Cinq recueils de poésie de Jalal El Mokh, parus à la fois par Hechmi KHALLADI

Le poète, c’est Jalal El Mokh, auteur prolifique bilingue (arabe et français) qui a à son actif au moins une trentaine de livres répartis entre poésie, essais et traductions. Les cinq recueils sont les derniers-nés de l’auteur qui sont publiés récemment en une seule fois. L’on peut parler ainsi d’une prouesse littéraire réalisée par Jalal El Mokh qui a pu sortir ces cinq recueils de poésie en même temps, à l’heure où la production littéraire et culturelle stagne en Tunisie depuis au moins deux ans à cause de la pandémie COVID-19. On ne peut qu’applaudir cet exploit qui vient enrichir la scène poétique en Tunisie.
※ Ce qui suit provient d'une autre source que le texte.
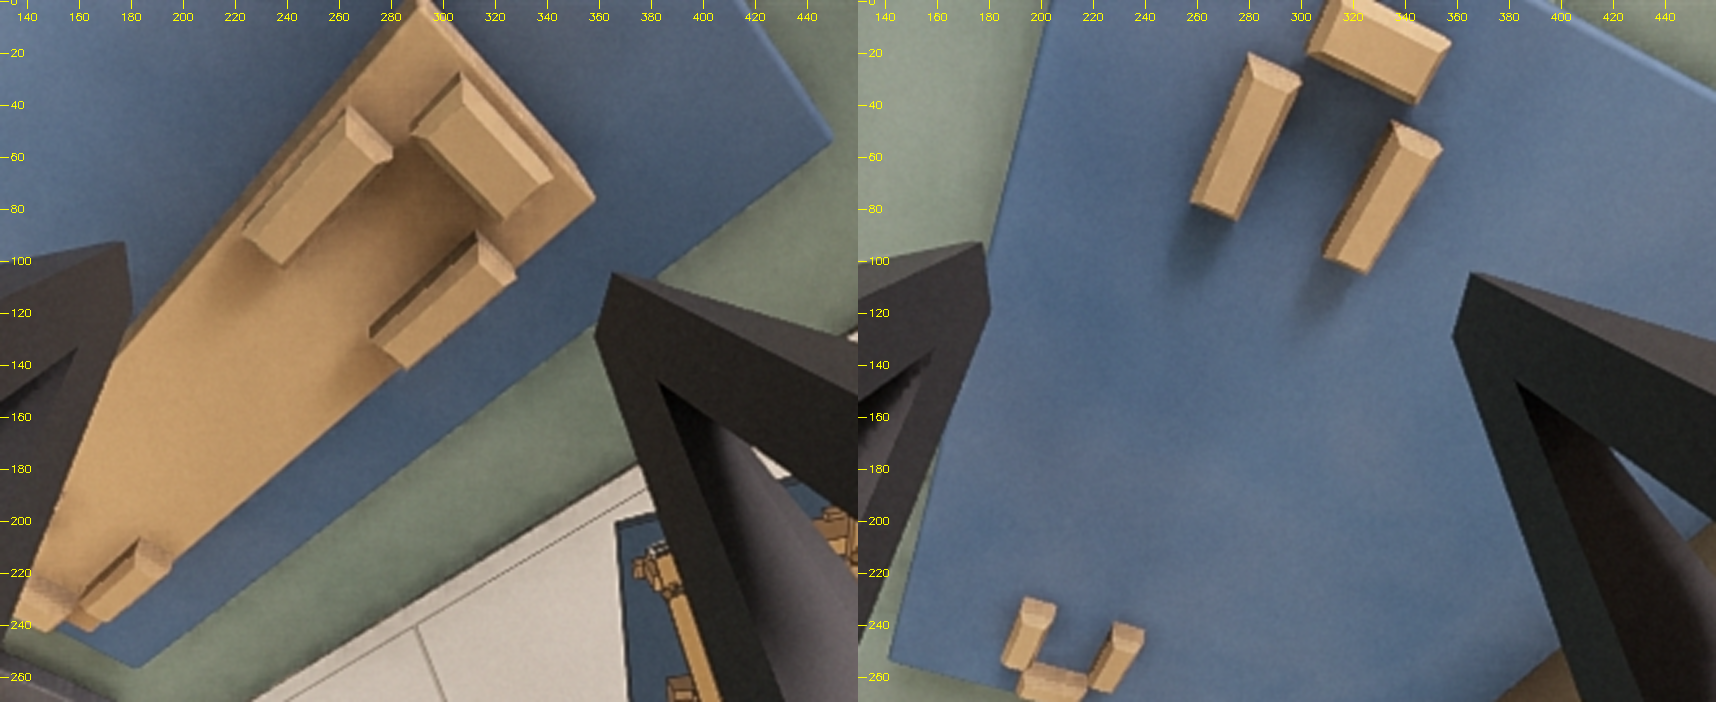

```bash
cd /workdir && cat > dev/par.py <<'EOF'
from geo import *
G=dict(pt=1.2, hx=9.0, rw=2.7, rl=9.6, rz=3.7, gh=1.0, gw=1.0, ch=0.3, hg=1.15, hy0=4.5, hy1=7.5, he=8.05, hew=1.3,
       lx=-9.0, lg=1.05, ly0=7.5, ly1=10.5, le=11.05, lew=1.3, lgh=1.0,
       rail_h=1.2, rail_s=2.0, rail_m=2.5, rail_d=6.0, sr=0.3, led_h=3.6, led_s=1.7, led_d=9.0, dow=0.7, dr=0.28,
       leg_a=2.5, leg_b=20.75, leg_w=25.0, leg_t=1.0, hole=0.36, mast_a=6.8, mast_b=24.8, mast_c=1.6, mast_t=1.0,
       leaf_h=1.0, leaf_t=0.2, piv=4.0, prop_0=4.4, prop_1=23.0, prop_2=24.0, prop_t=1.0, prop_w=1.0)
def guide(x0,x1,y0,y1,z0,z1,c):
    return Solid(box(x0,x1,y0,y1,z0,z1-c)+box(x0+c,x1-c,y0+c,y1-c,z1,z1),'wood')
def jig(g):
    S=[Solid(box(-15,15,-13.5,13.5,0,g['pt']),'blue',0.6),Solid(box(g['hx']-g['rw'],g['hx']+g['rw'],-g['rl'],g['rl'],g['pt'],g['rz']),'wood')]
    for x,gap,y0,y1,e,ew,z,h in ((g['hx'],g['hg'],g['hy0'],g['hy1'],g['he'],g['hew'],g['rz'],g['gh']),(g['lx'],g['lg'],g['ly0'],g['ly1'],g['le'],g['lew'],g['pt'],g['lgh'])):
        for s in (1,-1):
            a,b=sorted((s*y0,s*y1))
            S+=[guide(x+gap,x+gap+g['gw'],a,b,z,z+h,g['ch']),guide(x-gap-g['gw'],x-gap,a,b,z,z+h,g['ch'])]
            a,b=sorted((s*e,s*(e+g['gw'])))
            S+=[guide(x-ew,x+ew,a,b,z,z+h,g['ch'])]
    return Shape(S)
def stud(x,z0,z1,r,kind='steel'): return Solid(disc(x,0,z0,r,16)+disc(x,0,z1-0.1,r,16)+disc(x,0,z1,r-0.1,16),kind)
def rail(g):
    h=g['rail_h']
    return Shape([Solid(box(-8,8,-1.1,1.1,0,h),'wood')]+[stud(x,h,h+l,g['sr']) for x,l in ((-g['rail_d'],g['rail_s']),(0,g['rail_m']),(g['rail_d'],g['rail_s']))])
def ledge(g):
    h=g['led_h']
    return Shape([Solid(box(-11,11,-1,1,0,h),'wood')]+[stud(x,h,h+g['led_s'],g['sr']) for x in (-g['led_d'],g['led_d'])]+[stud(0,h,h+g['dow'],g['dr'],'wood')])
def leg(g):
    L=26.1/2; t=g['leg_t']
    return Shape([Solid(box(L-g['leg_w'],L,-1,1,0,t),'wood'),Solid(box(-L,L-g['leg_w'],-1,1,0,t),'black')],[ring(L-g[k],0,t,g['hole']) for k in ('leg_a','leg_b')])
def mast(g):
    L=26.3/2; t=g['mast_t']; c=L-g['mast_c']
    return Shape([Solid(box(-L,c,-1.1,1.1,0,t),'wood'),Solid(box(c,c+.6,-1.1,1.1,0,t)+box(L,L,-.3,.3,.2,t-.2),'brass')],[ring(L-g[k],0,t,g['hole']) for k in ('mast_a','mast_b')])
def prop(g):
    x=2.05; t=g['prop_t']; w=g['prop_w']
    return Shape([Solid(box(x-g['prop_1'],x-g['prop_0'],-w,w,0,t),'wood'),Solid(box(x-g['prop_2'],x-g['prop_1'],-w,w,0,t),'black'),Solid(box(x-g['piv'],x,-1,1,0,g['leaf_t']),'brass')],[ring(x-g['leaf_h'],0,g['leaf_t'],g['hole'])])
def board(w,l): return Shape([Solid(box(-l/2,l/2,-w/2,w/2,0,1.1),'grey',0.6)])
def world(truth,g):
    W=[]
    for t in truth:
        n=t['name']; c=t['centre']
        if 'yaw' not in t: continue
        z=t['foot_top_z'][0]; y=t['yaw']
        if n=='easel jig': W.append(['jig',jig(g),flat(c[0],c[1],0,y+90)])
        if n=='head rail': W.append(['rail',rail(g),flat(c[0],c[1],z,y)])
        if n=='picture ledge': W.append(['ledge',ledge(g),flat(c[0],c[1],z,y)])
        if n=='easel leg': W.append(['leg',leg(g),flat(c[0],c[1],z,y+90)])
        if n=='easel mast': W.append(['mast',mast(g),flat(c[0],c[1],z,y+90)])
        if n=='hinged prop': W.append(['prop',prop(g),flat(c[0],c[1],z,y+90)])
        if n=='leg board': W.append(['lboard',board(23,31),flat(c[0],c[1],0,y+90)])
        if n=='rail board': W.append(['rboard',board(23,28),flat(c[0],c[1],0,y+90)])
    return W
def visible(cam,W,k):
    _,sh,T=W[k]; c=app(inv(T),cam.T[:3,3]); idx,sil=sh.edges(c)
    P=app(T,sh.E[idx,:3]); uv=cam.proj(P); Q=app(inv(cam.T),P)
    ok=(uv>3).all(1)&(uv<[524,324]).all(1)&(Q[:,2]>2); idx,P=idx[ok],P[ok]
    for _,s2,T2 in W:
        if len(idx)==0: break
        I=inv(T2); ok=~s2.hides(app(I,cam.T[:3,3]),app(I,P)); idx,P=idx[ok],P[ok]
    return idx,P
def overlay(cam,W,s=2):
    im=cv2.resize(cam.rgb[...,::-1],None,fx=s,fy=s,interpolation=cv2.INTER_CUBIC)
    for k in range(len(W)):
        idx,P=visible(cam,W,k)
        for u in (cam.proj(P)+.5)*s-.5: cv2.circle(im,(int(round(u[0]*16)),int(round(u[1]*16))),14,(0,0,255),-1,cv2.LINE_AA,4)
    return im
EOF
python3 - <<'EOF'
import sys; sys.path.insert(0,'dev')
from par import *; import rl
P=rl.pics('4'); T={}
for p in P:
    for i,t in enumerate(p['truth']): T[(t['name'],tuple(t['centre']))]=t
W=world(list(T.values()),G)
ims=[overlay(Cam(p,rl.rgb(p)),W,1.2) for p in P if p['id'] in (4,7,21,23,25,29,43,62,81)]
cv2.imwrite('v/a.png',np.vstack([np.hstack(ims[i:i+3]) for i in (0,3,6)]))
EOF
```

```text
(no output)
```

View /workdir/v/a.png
Personnellement, j’ai côtoyé Jalal El Mokh depuis plusieurs années et je l’ai suivi dans toutes ses productions littéraires, notamment poétiques, et j’ai remarqué qu’il ne cesse d’évoluer dans son écriture et son œuvre, si bien qu’il nous offre à chaque fois une poésie en mutation permanente, traitant non seulement des thèmes récurrents de la poésie classique, mais des questions d’actualités brûlantes, celles qui concernent l’homme dans son histoire, dans son quotidien et dans sa vie en général. Et plus encore que la quantité des livres qu’il produit, il est important de souligner la qualité de ses textes qui ne cessent, avec les années, de s’améliorer et de nous subjuguer
Ces cinq recueils de poésie sont écrits en arabe et nous en avons traduit les titres ainsi : « Hier, j’ai passé ma nuit sans poème», « Mes blessures à l’écoute de ma voix », « Advint ce qui devait advenir », « Ecris, je n’écrirai point ! » et « De la genèse de la vie»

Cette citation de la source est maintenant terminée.